Number Two: Embrace vouchers

Being for school choice is great, because it works. It gives parents the right to have a say in how to educate their own kids, and it’s an important lever for change in the entirety of public education. While you can and should applaud and support the diversity of choice programs that are in place nationwide, it’s also important to use your public position to advocate for expanding the most impactful school choice programs. Today some 14 different school choice programs provide numerous options among private schools to parents who are poor, parents who have children with special needs, parents who live in certain cities, and now, thanks to Nevada, any parent anywhere in that state. Many of these impressive programs provide tax credits and third-party scholarships to families making choices difficult to navigate and often difficult to afford. They are great programs, all of them, and provide parents with some to lots of power. However real power for parents comes from having direct purchasing power in the form of vouchers. Money moves with the parent, putting the school they left in a defensive (and often more competitive posture) and enabling other schools to vie for the privilege of educating their child.

Many legislators, opponents and even advocates point to legal and constitutional barriers as a reason not to push vouchers in a majority of states. We should, however, be willing to challenge the wrongheaded constitutional bans based on religious discrimination, and so my presidential candidate will demand that states not only consider full-scale voucher programs that help the poorest among us, but will challenge any state ban that is rooted in discrimination of any sort to change or be challenged.
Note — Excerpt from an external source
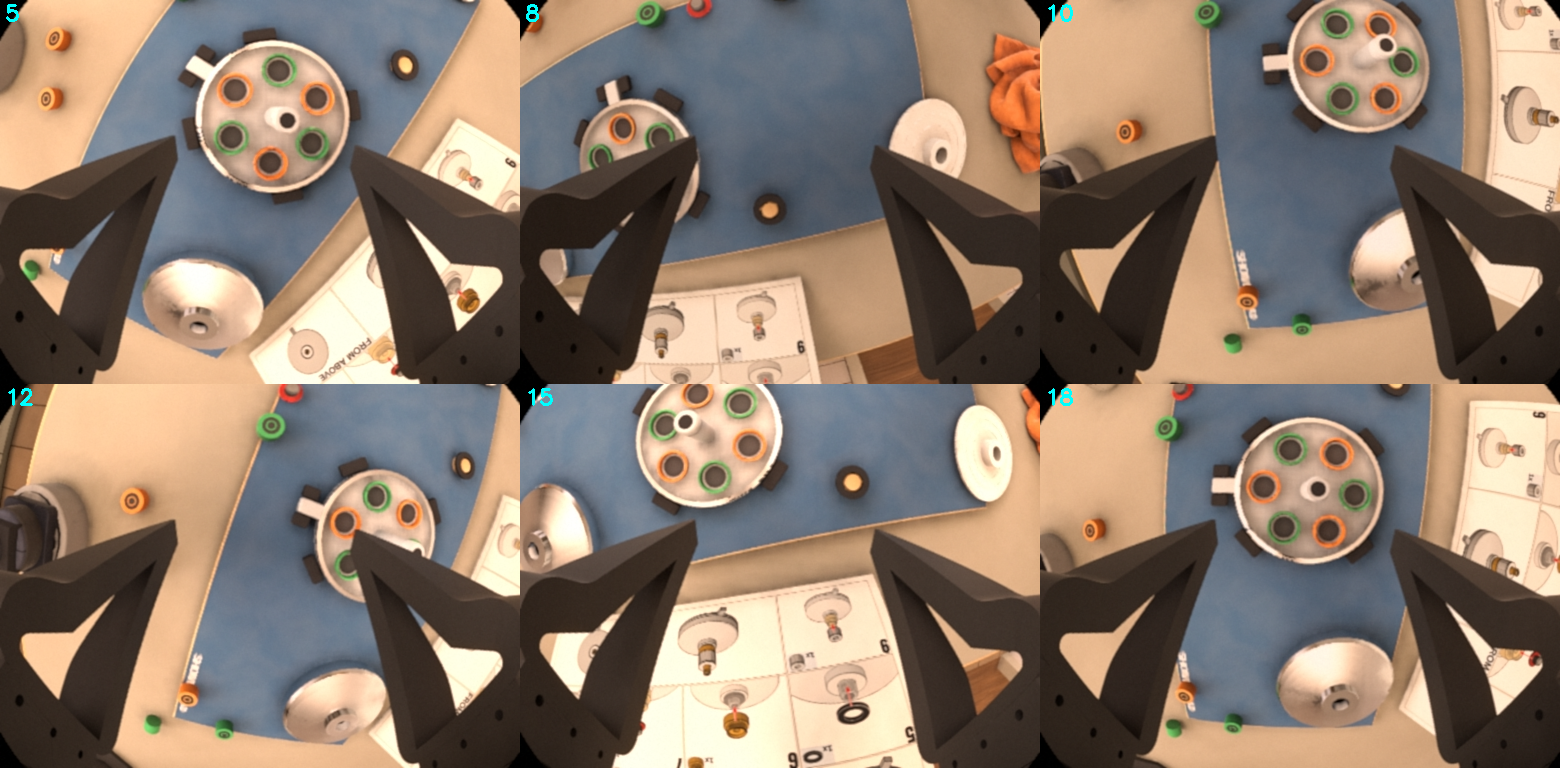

Let’s get the issue more forcefully on the national table and reengage all in a critical aspect of social justice for all.

Number Three: High standards come in all shapes and sizes

The third principle that my candidate would stand for is a willingness to endorse and support the highest of educational standards, and appreciate that whether or not it sounds chaotic, state and local communities do indeed have every right to determine what they believe are the best standards for their kids. Yes, there is no doubt that uniform expectations for math and reading should be applied to all students, however, when it comes to matters of science, history and literature, expectations for students are wide and varied. Rarely do we hear a presidential candidate demand that we teach our students every bit of foundational content critical for them to be productive actors in our rich American tapestry.

There has yet to be any national effort that fosters among our students a deep understanding of the principles of our nation, important battles fought throughout our nation’s history, aspects of international relations to demonstrate America’s clear exceptionality and the kind of literature rooted in the 18th, 19th, and 20th century. Most common curriculum and standards today are politically correct and emphasize only what is contemporary.

At the national level, when this discussion ensues it normally descends into a battle of what history is most relevant. Most states and local communities understand that’s not acceptable so let’s allow states and communities to battle over standards, which is their constitutional right. Then a president can provide leadership at the national level that simply reinforces and addresses the importance of educational excellence and incentivizes that at the local level.

There are many other things my presidential candidate would do, from ensuring flexibility and freedom for higher-education institutions, to treating all educational organizations regardless of their tax status equally based on results, to reducing bureaucracy that directs states, districts and schools how to spend money they get and at the same time, to being willing to penalize states and communities who treat students and children badly. For now, though, I’ll take the top three.